Além do que foi exposto, pode ser possível encontrar uma diferenciação
entre doenças orgânicas e doenças psicológicas na terapêutica, pois elas se
definem através dos instrumentos que podem vir a auxiliar no tratamento. Ambas
causam sofrimento e ambas são subjetivas, a diferença é que o sofrimento
orgânico é objetivável e pode-se atuar sobre o corpo para que o tratamento
ocorra, ao contrário do sofrimento psicológico. Com relação a este, é difícil localizar o tipo
de cura que se busca, porque o modelo psíquico não funciona de acordo com a
fisiologia e talvez a resposta esteja no próprio paciente. Cada paciente pode
apresentar suas próprias formas de lidar com o seu sofrimento e para lidar com
isso e utilizar em favor do tratamento, é preciso que estejamos bem preparados.
A reflexão de Canguilhem, no entanto, não é legitimada pela prática médica,
possivelmente por seu caráter filosófico que nem sempre tem respaldo na
prática. No caso da Psicologia, que nasceu com a pretensão de se tornar uma
ciência positivista, teve como definição de normalidade o uso da psicometria,
vinculada a uma diferenciação quantitativa.
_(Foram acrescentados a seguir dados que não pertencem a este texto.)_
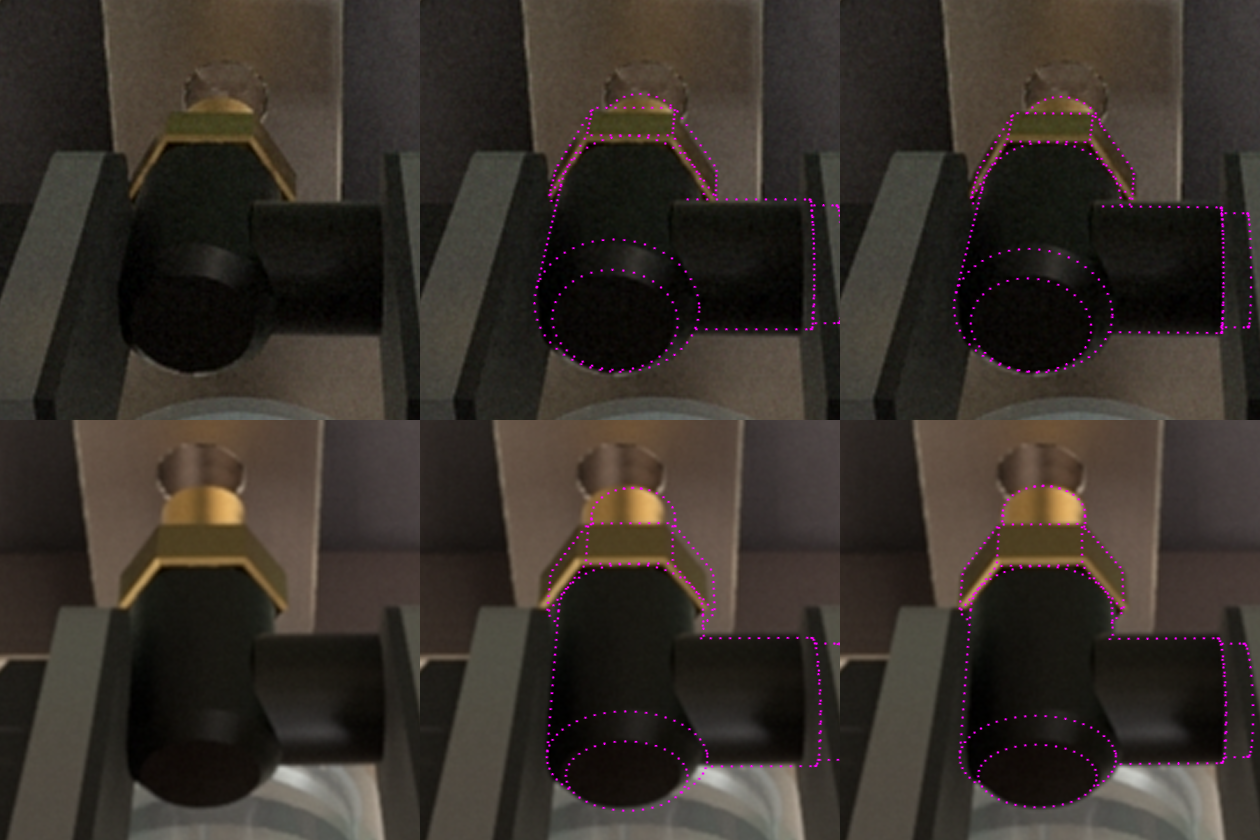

Porém, com o desenvolvimento da
Psicologia e o surgimento de suas ramificações, o conhecimento passou a ser
cada vez mais multifacetado e cada área possui suas próprias definições sobre o
que é normal e o que é patológico.
O artigo é bastante interessante ao passo que realiza com
sucesso a problematização dos conceitos de normal e patológico, nos quais cada
sujeito da sociedade é encaixado e a partir disso inúmeras consequências lhe
são impostas. O texto é recomendado não só para médicos e psicólogos, como para
qualquer pessoa que se interesse pelo tema e possa levar dessa discussão uma
inspiração para a crítica e reflexão diária.